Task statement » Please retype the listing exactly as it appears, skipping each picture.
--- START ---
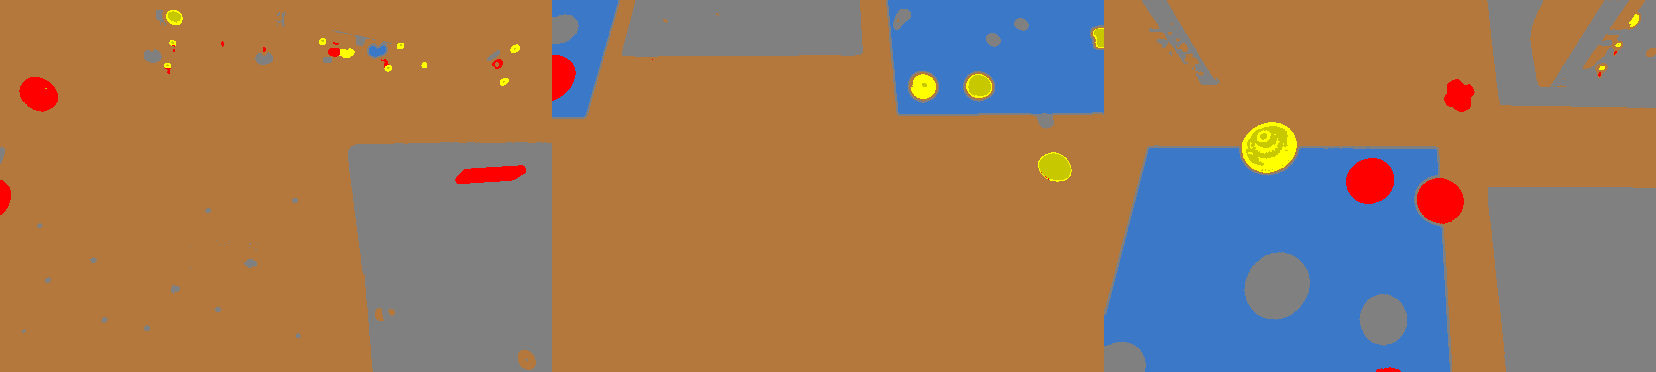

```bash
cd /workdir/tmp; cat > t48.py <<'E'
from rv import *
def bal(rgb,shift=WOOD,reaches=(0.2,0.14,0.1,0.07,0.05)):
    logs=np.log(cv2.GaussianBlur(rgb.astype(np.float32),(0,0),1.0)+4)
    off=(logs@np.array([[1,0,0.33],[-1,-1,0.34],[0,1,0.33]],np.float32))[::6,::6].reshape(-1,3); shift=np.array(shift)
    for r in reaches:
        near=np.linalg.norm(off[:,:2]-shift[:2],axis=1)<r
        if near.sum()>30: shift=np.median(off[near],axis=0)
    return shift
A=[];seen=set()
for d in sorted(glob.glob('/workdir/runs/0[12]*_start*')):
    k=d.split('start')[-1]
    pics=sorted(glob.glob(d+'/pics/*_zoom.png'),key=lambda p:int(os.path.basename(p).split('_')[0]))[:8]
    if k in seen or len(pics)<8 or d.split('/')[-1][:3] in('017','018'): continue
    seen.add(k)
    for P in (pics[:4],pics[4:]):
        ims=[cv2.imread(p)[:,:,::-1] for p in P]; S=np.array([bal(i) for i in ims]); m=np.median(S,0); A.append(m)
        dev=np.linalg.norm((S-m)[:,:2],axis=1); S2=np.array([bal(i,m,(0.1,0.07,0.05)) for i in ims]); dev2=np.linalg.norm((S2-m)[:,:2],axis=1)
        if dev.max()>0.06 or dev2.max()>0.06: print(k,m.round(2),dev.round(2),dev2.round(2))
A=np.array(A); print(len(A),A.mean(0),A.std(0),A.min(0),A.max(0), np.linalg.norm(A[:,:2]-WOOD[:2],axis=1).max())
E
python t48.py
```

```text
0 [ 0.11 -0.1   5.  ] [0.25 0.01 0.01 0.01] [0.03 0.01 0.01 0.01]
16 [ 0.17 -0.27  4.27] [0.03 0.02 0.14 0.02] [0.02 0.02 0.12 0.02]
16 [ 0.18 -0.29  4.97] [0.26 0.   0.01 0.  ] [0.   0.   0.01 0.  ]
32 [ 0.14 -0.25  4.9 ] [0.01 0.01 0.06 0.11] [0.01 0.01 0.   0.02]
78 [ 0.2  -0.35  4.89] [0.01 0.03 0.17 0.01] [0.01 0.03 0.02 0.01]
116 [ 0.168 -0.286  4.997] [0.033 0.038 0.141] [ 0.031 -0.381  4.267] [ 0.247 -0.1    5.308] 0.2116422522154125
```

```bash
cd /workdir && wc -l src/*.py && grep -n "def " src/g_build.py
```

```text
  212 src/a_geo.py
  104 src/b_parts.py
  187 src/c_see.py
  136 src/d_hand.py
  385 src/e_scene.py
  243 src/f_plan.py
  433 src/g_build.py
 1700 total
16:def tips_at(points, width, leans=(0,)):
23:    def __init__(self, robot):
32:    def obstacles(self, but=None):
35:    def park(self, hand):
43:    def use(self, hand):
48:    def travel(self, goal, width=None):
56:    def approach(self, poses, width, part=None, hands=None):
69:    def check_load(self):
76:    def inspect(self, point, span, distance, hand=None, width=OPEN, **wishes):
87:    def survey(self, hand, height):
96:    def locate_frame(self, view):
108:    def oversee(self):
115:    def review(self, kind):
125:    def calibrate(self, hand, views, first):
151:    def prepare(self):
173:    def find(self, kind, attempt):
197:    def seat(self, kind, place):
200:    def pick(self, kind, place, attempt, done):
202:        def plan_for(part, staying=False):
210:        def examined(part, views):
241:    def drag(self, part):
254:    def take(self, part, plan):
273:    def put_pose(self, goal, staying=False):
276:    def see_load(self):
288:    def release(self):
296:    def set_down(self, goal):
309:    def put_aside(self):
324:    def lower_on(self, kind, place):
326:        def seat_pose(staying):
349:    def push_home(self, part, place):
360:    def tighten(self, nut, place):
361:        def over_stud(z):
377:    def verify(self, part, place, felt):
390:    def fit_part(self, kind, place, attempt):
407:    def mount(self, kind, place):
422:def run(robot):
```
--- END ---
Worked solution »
```bash
cd /workdir/tmp; cat > t48.py <<'E'
from rv import *
def bal(rgb,shift=WOOD,reaches=(0.2,0.14,0.1,0.07,0.05)):
    logs=np.log(cv2.GaussianBlur(rgb.astype(np.float32),(0,0),1.0)+4)
    off=(logs@np.array([[1,0,0.33],[-1,-1,0.34],[0,1,0.33]],np.float32))[::6,::6].reshape(-1,3); shift=np.array(shift)
    for r in reaches:
        near=np.linalg.norm(off[:,:2]-shift[:2],axis=1)<r
        if near.sum()>30: shift=np.median(off[near],axis=0)
    return shift
A=[];seen=set()
for d in sorted(glob.glob('/workdir/runs/0[12]*_start*')):
    k=d.split('start')[-1]
    pics=sorted(glob.glob(d+'/pics/*_zoom.png'),key=lambda p:int(os.path.basename(p).split('_')[0]))[:8]
    if k in seen or len(pics)<8 or d.split('/')[-1][:3] in('017','018'): continue
    seen.add(k)
    for P in (pics[:4],pics[4:]):
        ims=[cv2.imread(p)[:,:,::-1] for p in P]; S=np.array([bal(i) for i in ims]); m=np.median(S,0); A.append(m)
        dev=np.linalg.norm((S-m)[:,:2],axis=1); S2=np.array([bal(i,m,(0.1,0.07,0.05)) for i in ims]); dev2=np.linalg.norm((S2-m)[:,:2],axis=1)
        if dev.max()>0.06 or dev2.max()>0.06: print(k,m.round(2),dev.round(2),dev2.round(2))
A=np.array(A); print(len(A),A.mean(0),A.std(0),A.min(0),A.max(0), np.linalg.norm(A[:,:2]-WOOD[:2],axis=1).max())
E
python t48.py
```

```text
0 [ 0.11 -0.1   5.  ] [0.25 0.01 0.01 0.01] [0.03 0.01 0.01 0.01]
16 [ 0.17 -0.27  4.27] [0.03 0.02 0.14 0.02] [0.02 0.02 0.12 0.02]
16 [ 0.18 -0.29  4.97] [0.26 0.   0.01 0.  ] [0.   0.   0.01 0.  ]
32 [ 0.14 -0.25  4.9 ] [0.01 0.01 0.06 0.11] [0.01 0.01 0.   0.02]
78 [ 0.2  -0.35  4.89] [0.01 0.03 0.17 0.01] [0.01 0.03 0.02 0.01]
116 [ 0.168 -0.286  4.997] [0.033 0.038 0.141] [ 0.031 -0.381  4.267] [ 0.247 -0.1    5.308] 0.2116422522154125
```

```bash
cd /workdir && wc -l src/*.py && grep -n "def " src/g_build.py
```

```text
  212 src/a_geo.py
  104 src/b_parts.py
  187 src/c_see.py
  136 src/d_hand.py
  385 src/e_scene.py
  243 src/f_plan.py
  433 src/g_build.py
 1700 total
16:def tips_at(points, width, leans=(0,)):
23:    def __init__(self, robot):
32:    def obstacles(self, but=None):
35:    def park(self, hand):
43:    def use(self, hand):
48:    def travel(self, goal, width=None):
56:    def approach(self, poses, width, part=None, hands=None):
69:    def check_load(self):
76:    def inspect(self, point, span, distance, hand=None, width=OPEN, **wishes):
87:    def survey(self, hand, height):
96:    def locate_frame(self, view):
108:    def oversee(self):
115:    def review(self, kind):
125:    def calibrate(self, hand, views, first):
151:    def prepare(self):
173:    def find(self, kind, attempt):
197:    def seat(self, kind, place):
200:    def pick(self, kind, place, attempt, done):
202:        def plan_for(part, staying=False):
210:        def examined(part, views):
241:    def drag(self, part):
254:    def take(self, part, plan):
273:    def put_pose(self, goal, staying=False):
276:    def see_load(self):
288:    def release(self):
296:    def set_down(self, goal):
309:    def put_aside(self):
324:    def lower_on(self, kind, place):
326:        def seat_pose(staying):
349:    def push_home(self, part, place):
360:    def tighten(self, nut, place):
361:        def over_stud(z):
377:    def verify(self, part, place, felt):
390:    def fit_part(self, kind, place, attempt):
407:    def mount(self, kind, place):
422:def run(robot):
```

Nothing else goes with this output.